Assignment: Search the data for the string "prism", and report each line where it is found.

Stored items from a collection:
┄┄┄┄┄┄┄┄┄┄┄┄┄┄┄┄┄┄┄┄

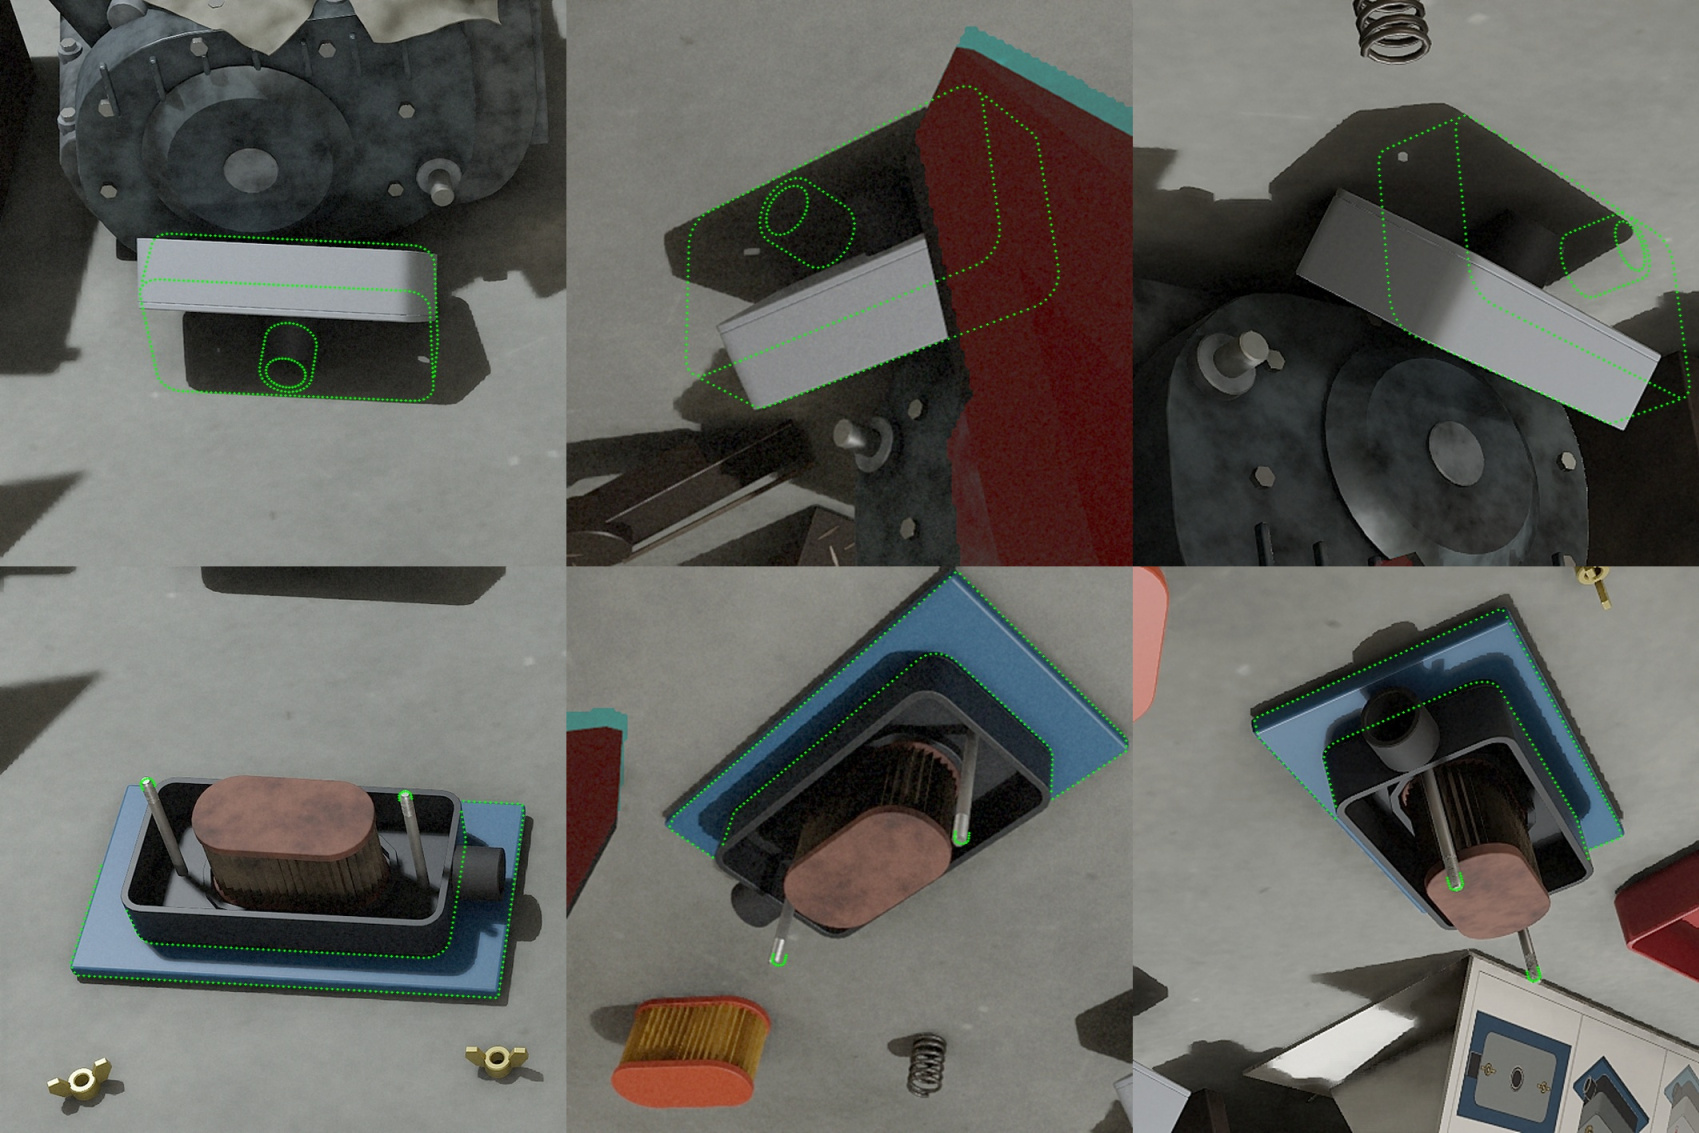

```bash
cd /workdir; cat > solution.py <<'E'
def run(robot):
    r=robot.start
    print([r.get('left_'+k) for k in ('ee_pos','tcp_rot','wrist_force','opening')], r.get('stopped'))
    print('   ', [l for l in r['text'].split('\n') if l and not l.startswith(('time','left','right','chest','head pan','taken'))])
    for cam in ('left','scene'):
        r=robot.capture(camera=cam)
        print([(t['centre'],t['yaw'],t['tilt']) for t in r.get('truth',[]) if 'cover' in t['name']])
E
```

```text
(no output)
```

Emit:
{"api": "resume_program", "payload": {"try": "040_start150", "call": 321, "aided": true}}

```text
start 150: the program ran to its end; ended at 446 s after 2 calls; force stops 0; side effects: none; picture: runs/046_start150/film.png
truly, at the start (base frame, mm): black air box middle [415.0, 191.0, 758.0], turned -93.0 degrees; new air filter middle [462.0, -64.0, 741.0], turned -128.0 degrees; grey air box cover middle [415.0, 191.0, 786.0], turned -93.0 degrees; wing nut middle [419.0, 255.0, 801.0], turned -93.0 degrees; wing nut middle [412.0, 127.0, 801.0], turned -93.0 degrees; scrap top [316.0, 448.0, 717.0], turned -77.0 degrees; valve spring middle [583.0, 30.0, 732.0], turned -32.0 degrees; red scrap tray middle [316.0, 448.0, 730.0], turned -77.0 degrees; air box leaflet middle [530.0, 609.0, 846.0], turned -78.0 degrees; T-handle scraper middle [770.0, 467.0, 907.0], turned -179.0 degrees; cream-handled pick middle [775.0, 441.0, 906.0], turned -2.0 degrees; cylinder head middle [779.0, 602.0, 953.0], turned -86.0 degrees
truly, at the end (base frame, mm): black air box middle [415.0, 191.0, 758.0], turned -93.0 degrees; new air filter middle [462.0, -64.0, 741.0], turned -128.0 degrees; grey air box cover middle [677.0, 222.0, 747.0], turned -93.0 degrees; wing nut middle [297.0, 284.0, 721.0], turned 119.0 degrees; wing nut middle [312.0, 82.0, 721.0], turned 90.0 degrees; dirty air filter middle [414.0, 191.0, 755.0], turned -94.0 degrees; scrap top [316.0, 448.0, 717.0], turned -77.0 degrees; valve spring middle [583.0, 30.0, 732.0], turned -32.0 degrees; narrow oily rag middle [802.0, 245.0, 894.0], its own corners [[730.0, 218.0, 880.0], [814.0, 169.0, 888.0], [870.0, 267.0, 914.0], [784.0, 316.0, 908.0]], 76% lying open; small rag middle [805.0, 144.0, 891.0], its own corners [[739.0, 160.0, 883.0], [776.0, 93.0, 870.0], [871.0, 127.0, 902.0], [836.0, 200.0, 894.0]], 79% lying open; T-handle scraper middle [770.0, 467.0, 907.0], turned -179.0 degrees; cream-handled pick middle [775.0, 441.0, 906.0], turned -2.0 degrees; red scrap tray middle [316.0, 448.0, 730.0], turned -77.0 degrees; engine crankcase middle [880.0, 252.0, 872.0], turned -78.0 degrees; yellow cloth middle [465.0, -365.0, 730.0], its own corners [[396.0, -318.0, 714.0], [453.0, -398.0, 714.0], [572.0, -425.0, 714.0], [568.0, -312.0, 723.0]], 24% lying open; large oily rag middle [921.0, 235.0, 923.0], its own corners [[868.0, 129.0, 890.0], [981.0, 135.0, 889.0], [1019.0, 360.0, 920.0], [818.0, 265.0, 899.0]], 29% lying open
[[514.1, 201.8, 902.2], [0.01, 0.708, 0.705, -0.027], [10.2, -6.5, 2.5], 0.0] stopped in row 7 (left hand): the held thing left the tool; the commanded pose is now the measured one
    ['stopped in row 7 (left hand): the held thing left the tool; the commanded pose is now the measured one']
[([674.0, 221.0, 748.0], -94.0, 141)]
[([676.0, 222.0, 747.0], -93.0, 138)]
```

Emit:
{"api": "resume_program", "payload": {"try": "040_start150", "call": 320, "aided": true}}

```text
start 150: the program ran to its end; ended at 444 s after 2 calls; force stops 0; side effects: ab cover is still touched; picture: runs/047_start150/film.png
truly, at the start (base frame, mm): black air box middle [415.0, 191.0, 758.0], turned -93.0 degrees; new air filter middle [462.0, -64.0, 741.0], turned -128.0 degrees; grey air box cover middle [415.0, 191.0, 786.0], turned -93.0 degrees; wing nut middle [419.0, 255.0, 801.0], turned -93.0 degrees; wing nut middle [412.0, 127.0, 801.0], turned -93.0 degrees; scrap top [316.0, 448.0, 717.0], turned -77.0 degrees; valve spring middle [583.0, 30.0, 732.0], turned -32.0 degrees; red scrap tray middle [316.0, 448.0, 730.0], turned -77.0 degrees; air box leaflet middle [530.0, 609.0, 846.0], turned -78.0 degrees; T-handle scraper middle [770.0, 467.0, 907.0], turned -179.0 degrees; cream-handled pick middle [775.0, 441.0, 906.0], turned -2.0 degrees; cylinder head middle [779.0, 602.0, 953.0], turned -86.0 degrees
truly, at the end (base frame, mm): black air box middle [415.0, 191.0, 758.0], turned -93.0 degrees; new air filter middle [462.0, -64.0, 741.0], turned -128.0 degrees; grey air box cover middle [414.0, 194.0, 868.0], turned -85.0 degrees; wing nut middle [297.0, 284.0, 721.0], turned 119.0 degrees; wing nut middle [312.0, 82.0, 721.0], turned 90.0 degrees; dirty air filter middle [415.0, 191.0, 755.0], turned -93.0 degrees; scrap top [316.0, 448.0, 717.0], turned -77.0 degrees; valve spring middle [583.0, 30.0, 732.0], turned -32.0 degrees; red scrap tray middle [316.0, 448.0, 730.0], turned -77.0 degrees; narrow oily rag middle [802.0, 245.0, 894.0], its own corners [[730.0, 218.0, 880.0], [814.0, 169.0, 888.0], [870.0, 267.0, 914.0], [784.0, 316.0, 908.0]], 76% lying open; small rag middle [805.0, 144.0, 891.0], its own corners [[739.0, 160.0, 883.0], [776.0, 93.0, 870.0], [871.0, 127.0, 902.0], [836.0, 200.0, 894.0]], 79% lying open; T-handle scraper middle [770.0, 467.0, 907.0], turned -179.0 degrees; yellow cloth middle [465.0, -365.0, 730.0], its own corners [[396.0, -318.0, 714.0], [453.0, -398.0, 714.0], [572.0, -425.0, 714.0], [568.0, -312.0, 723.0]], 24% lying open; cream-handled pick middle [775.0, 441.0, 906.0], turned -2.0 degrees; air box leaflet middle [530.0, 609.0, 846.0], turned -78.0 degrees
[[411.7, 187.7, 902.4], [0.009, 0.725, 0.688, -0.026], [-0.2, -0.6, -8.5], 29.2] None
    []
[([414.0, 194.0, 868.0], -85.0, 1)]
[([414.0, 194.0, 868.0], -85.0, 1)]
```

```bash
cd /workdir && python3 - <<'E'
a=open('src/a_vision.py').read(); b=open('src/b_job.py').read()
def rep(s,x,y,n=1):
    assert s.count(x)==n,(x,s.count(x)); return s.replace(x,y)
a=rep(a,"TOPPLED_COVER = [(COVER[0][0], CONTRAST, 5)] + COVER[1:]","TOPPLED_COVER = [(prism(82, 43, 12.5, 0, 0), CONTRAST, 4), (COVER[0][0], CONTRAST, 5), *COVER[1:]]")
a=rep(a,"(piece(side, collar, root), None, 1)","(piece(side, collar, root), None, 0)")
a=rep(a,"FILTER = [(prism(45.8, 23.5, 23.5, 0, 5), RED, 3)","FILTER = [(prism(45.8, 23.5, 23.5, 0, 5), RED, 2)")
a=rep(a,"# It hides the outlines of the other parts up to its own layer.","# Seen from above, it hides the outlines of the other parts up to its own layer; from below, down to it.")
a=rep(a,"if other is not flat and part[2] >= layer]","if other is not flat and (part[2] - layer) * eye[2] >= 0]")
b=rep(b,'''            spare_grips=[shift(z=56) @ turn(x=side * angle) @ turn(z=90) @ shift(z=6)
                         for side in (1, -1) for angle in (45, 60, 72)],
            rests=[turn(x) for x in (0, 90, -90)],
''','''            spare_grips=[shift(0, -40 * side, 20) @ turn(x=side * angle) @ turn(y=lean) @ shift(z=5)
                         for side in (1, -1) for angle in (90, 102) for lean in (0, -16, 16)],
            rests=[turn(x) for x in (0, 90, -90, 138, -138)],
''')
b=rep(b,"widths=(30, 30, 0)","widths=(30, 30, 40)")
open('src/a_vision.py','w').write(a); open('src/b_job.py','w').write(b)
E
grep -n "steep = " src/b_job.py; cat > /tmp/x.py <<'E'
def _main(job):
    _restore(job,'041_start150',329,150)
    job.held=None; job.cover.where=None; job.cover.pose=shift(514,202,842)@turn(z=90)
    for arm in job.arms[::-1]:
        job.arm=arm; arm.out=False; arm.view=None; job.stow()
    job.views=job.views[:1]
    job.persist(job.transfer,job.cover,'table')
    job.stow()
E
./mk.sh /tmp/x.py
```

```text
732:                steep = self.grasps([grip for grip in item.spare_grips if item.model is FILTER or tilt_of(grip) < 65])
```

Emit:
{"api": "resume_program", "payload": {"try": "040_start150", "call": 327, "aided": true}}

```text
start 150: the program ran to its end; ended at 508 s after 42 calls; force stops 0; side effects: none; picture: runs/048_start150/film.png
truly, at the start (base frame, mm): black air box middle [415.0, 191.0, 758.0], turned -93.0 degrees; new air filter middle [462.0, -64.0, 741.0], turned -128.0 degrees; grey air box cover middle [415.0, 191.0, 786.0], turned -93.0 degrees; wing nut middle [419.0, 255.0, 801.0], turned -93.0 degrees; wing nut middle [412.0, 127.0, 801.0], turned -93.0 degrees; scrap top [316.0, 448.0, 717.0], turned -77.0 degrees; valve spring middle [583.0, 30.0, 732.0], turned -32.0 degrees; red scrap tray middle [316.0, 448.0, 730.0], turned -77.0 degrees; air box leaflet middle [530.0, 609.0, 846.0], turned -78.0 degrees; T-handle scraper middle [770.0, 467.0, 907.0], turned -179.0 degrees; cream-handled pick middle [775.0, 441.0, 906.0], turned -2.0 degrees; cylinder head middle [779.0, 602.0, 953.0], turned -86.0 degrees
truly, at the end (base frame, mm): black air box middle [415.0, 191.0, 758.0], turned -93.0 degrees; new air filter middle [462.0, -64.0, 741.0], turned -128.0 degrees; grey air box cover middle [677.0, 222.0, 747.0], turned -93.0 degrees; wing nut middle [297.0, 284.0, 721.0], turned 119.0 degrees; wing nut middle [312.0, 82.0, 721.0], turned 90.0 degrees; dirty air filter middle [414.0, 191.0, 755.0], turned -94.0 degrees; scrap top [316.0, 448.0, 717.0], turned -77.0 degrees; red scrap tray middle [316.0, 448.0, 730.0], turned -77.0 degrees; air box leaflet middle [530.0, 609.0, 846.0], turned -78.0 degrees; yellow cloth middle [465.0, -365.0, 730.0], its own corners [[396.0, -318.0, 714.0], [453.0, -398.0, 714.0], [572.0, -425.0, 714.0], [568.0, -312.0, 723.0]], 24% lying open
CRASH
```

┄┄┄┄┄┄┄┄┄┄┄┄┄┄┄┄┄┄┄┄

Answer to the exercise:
a=rep(a,"TOPPLED_COVER = [(COVER[0][0], CONTRAST, 5)] + COVER[1:]","TOPPLED_COVER = [(prism(82, 43, 12.5, 0, 0), CONTRAST, 4), (COVER[0][0], CONTRAST, 5), *COVER[1:]]")
a=rep(a,"FILTER = [(prism(45.8, 23.5, 23.5, 0, 5), RED, 3)","FILTER = [(prism(45.8, 23.5, 23.5, 0, 5), RED, 2)")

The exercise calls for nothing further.